How the Arts Gave Me a Voice Before I Knew I Have Asperger's


I didn’t receive my Asperger’s syndrome diagnosis until my late 20s. So until then, I was trying to fit my autistic square peg into a neurotypical round hole because I didn’t know any better. What I did know from an early age was that the arts were my everything — my way to express myself, my way to feel connected and my way to feel truly alive.

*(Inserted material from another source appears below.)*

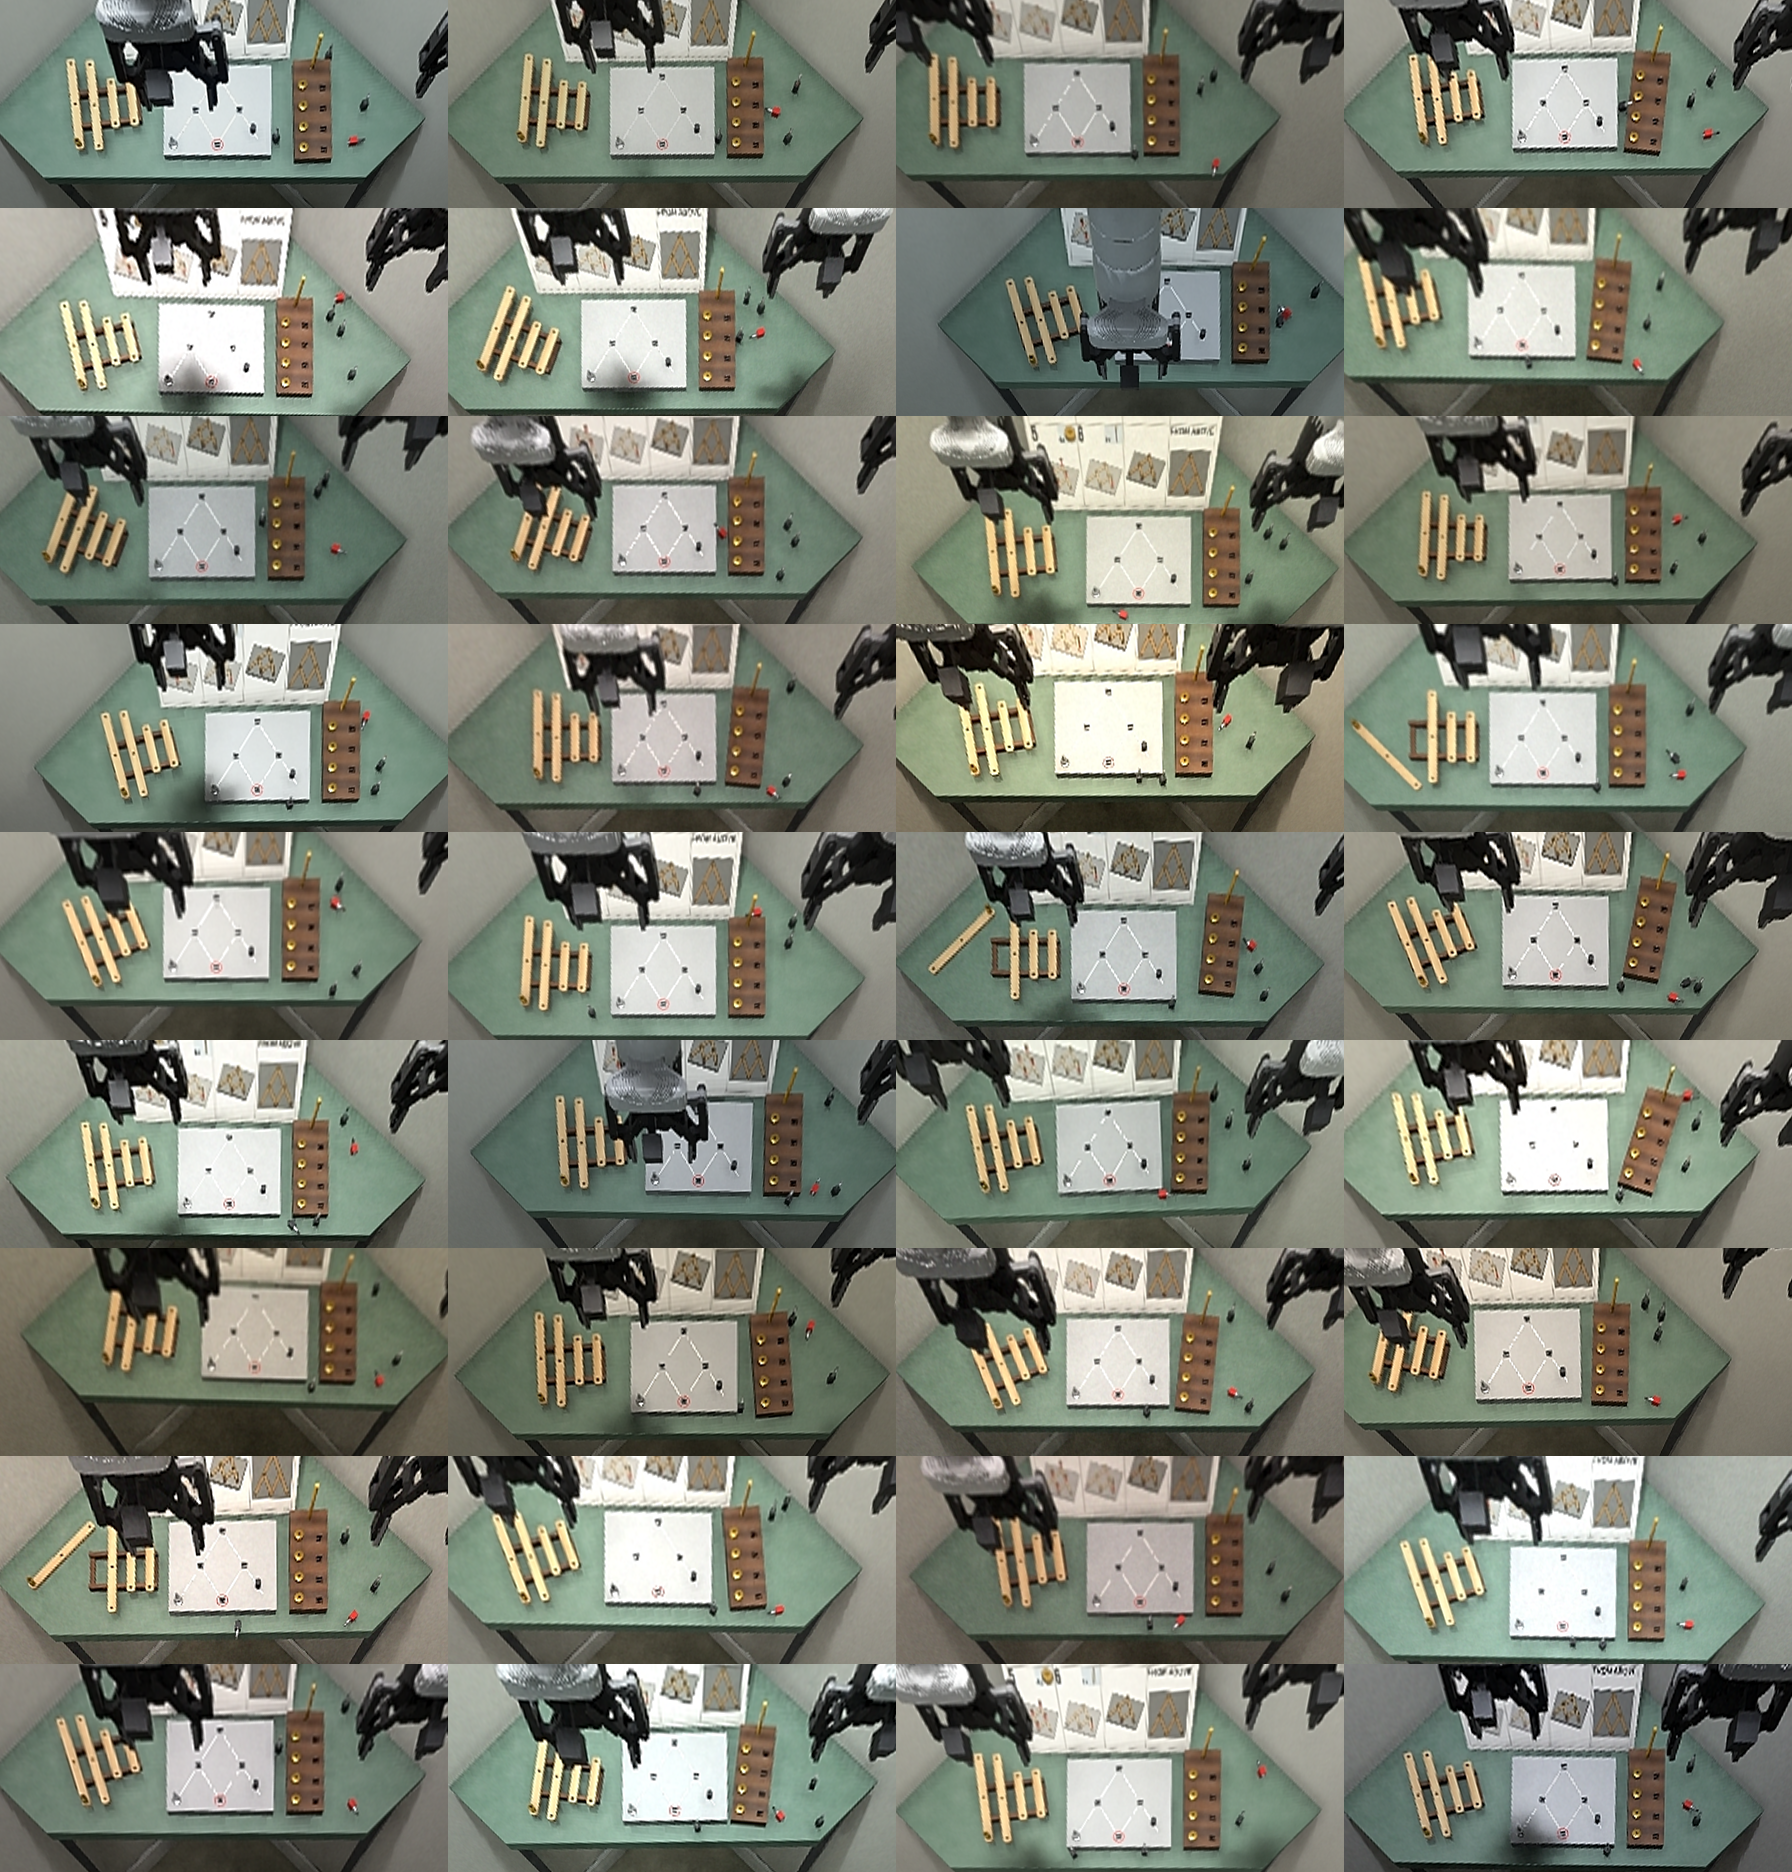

I was mute most of the time until my early 20s (when I began taking medication and attending therapy for social anxiety), particularly in school and anytime I was in groups with other people my age. I had the ability to talk, but it was like I was frozen anytime I tried to talk outside of my home. As you can imagine, this was very frustrating. Art became my lens through which I saw the world, and it seemed to be the only way I could express myself in it.

When I was really little, I began making up stories, coloring pictures of the characters and what I wanted them to do. Once I knew how to write, the floodgates were open; I spent countless hours writing story after story. I created my own series, emulating my beloved Baby Sitters’ Club, complete with logos and copyright information on the inside covers. By the time I was 11 I had probably written 400 stories.

That was when my next artistic love affair began. After I made it a goal to make the competition dance team at a new studio in town, dancing became my new obsession. I had danced since I was 2, but this was a whole new level of focus. Things were starting to get more difficult socially as adolescence crept up, and I leaned on dance as my crutch. In addition to the competition classes, my friends and I exercised our creative muscles, choreographing dances in my parents’ basement to our favorite Spice Girls and Hanson songs.

As I got older, I began to go down to the basement of our house and dance whenever I was stressed. I turned off all the lights and put on music that expressed how I was feeling, whether it was pop, rap or rock. I didn’t realize it at the time, but that was my release of the stress of living with undiagnosed autism. I would go to school during the day and feel a tidal wave of sensory stimulation and go into fight, flight or freeze mode all day long. When I got home I needed to release the energy that had built up.

I continued dancing on my own to relieve stress, but left my dance studio once I hit high school because I had begun to write songs. I was elated; I felt like I had found a way to combine my love for music and dance with my desire to express myself verbally that had been so difficult to do for so long. I could edit my words as much as I liked, and I could express emotion through the melodies — the perfect combination. I was hooked, and still am now 17 years later. In fact, I am pursuing a professional songwriting career.

A lot of the problems I have had in my life have stemmed from the communication difficulties that come with autism — difficulties dating, misunderstandings and of course the mutism are a few. And the anxiety, and at times depression, I have felt are results of those difficulties. A study by Tony Attwood showed a 65 percent lifetime prevalence of mental health conditions like anxiety and depression in a group of adolescents and adults with Asperger’s syndrome. If it wasn’t for the arts, I know I would be struggling greatly from anxiety and depression today.

What I crave as an autistic person, just as much as anyone, is to connect with others, to be heard and to be understood. I will be forever grateful that the arts have given me that opportunity, and given me a voice.